Al dio ignoto – Di fronte al buio

Il nostro parere

Al Dio ignoto (2020) ITA di Rodolfo Bisatti

Lucia vive con il figlio Gabriel, un adolescente di 17 anni. Il marito è fuggito in seguito alla scomparsa della primogenita Anna, morta di leucemia 7 anni prima. Lucia tenta di elaborare il lutto: affronta il dolore lavorando come infermiera in un hospice, a contatto con i malati terminali. Qui incontra degli ospiti che si riveleranno dei “maestri”, indicandole la strada che porta alla liberazione dall’angoscia.

L’opera di Bisatti si presenta con una fotografia luminosa e netta, capace di valorizzare le diverse ambientazioni. La storia, coraggiosa per la scelta della tematica, affronta la morte con pudore e misura, senza cedere lo spazio ad esibizioni melodrammatiche di sentimenti falsi ed eccessivi. Lo stile sottotono del regista, invece, valorizza straordinariamente l’intimità del paziente, il racconto della malattia che non viene esibita come mezzo per condizionare lo spettatore ma come strumento filosofico di riflessione.

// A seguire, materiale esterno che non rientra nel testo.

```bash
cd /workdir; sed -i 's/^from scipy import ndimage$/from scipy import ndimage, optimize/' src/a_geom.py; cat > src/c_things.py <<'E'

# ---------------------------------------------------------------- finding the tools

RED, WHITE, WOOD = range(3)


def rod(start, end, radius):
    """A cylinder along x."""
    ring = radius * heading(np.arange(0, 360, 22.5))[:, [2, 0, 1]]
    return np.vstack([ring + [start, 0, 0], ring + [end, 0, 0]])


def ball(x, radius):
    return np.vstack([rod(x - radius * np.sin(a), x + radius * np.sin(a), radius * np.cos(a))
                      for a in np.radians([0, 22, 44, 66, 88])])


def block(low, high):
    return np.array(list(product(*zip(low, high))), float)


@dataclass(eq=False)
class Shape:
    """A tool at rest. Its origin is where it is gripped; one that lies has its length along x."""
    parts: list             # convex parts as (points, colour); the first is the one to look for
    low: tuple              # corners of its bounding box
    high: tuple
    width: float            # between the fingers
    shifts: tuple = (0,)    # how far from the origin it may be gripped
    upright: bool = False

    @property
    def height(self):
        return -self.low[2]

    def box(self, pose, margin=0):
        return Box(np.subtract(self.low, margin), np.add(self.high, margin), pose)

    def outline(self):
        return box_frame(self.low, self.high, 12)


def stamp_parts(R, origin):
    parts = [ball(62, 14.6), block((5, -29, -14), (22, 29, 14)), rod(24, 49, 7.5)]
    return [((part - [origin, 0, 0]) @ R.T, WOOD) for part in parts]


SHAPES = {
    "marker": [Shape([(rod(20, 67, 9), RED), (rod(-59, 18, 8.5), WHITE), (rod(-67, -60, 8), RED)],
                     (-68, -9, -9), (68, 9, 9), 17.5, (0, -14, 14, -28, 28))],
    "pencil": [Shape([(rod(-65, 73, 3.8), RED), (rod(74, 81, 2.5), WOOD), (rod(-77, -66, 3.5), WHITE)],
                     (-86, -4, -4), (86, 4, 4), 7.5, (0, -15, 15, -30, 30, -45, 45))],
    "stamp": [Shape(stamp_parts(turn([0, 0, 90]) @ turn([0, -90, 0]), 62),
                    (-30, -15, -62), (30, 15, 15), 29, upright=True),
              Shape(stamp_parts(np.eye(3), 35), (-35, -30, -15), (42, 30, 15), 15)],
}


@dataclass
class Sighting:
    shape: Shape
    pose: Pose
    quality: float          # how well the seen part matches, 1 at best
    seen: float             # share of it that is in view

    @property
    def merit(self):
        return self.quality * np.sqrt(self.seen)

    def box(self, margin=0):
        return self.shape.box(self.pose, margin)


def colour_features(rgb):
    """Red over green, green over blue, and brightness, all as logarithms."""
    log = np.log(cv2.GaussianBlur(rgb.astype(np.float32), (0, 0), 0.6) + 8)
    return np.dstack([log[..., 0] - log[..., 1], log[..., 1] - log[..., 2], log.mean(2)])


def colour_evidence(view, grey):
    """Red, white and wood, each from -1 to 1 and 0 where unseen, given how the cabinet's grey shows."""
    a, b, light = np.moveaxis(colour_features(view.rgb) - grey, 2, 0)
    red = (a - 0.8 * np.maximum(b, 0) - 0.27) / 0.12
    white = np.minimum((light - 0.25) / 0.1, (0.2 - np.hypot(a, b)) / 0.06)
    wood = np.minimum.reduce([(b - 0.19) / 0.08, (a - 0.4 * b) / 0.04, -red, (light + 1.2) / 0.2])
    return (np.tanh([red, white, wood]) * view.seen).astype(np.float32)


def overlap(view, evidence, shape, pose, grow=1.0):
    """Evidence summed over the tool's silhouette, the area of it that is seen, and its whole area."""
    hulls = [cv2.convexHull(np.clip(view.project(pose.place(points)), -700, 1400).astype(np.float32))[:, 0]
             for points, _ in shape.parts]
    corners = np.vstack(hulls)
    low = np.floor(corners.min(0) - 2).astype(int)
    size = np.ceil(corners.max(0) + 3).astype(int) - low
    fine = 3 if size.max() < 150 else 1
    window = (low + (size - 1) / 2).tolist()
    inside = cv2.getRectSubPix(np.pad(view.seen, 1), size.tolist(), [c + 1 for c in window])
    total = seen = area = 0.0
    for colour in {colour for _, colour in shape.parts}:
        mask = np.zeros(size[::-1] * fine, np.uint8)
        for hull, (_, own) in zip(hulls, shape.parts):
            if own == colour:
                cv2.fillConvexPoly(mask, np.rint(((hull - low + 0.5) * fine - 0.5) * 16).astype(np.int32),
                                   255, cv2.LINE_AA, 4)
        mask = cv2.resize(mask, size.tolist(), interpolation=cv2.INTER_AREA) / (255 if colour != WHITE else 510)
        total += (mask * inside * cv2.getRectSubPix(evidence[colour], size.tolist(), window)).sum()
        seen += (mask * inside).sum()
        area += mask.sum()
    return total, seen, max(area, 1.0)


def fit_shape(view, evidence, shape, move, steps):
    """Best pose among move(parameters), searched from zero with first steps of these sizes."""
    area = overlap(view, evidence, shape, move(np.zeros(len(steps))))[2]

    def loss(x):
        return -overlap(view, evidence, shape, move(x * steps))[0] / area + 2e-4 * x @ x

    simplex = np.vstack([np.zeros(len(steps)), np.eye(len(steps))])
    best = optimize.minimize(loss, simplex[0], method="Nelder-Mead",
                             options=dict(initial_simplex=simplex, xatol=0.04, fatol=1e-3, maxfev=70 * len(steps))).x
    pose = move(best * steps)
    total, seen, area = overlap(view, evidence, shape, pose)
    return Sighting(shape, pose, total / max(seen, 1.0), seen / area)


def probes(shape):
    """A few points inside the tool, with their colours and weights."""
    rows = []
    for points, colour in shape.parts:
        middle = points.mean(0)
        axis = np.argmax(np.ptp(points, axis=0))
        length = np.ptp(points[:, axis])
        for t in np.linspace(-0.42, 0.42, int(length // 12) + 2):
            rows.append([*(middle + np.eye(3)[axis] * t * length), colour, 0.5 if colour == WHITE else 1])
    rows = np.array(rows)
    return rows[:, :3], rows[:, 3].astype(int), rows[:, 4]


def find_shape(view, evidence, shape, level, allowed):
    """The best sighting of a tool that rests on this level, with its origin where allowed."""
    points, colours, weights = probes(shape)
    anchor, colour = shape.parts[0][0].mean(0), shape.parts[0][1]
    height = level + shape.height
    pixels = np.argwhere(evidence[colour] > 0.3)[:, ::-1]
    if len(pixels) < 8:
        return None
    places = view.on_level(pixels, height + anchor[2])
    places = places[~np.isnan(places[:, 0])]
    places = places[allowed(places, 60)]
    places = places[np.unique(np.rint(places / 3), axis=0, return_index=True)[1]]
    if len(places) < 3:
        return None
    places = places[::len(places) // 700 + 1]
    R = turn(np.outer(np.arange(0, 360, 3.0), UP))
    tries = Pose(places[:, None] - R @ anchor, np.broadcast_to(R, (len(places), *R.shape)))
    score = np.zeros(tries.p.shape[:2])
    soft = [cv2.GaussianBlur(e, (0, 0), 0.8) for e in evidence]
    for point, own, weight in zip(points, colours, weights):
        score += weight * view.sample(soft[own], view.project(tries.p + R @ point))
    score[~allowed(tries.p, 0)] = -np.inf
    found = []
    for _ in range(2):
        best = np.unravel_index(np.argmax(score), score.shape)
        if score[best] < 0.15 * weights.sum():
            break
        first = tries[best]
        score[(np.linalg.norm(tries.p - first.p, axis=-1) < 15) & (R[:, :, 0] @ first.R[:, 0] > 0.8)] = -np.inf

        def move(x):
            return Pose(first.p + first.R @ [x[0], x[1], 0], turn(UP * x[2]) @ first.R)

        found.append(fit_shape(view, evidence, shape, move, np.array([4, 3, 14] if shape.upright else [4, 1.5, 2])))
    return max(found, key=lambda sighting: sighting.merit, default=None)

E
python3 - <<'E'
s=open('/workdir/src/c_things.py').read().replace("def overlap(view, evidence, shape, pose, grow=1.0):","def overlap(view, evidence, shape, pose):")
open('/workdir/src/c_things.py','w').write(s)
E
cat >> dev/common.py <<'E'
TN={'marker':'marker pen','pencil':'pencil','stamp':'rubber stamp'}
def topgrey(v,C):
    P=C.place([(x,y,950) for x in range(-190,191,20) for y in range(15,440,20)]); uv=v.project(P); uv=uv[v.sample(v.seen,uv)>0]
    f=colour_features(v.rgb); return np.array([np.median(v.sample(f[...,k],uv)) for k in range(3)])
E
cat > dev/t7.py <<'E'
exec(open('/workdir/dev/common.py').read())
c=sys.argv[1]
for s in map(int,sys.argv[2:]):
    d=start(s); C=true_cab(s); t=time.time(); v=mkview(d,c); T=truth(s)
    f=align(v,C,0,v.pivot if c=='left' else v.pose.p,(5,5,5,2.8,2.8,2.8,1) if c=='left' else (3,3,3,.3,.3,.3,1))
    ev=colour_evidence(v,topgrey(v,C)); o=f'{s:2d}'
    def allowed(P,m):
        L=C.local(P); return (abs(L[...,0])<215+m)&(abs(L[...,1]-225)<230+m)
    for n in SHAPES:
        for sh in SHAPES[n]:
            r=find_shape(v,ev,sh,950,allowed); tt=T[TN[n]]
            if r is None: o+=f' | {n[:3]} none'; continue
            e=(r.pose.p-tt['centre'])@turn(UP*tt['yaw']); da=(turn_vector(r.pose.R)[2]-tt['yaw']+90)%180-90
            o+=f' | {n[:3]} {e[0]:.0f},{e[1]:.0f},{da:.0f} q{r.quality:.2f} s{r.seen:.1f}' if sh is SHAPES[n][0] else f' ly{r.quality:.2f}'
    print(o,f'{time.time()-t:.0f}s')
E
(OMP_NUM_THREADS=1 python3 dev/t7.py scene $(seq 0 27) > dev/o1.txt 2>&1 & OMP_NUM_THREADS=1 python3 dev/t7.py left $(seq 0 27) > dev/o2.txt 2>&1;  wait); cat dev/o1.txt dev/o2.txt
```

Proprio i dialoghi tra i ricoverati, il loro stato d’animo commisurato all’avvicinarsi della morte forniscono momenti struggenti e di intesa emotività. Lucia diventa quindi la loro immagine speculare: mentre loro abbandonano gradualmente la vita, lei diventa l’icona di chi resta e porta con sè un carico di dolore spaventoso.

Eppure la vita prosegue e Lucia saprà trovare, grazie a coloro che assiste, una nuova consapevolezza. Questo passaggio è mostrato con sensibilità attraverso il progressivo illuminarsi del volto della protagonista.

Talvolta, però, le scene contemplative sono prolisse, quasi interminabili, una sfida alla capacità di sopportazione dello spettatore: una scelta certamente non casuale. Così anche il rapporto con il figlio rimasto e l’ex marito assume una forma didascalica non necessaria allo svolgimento dell’intreccio.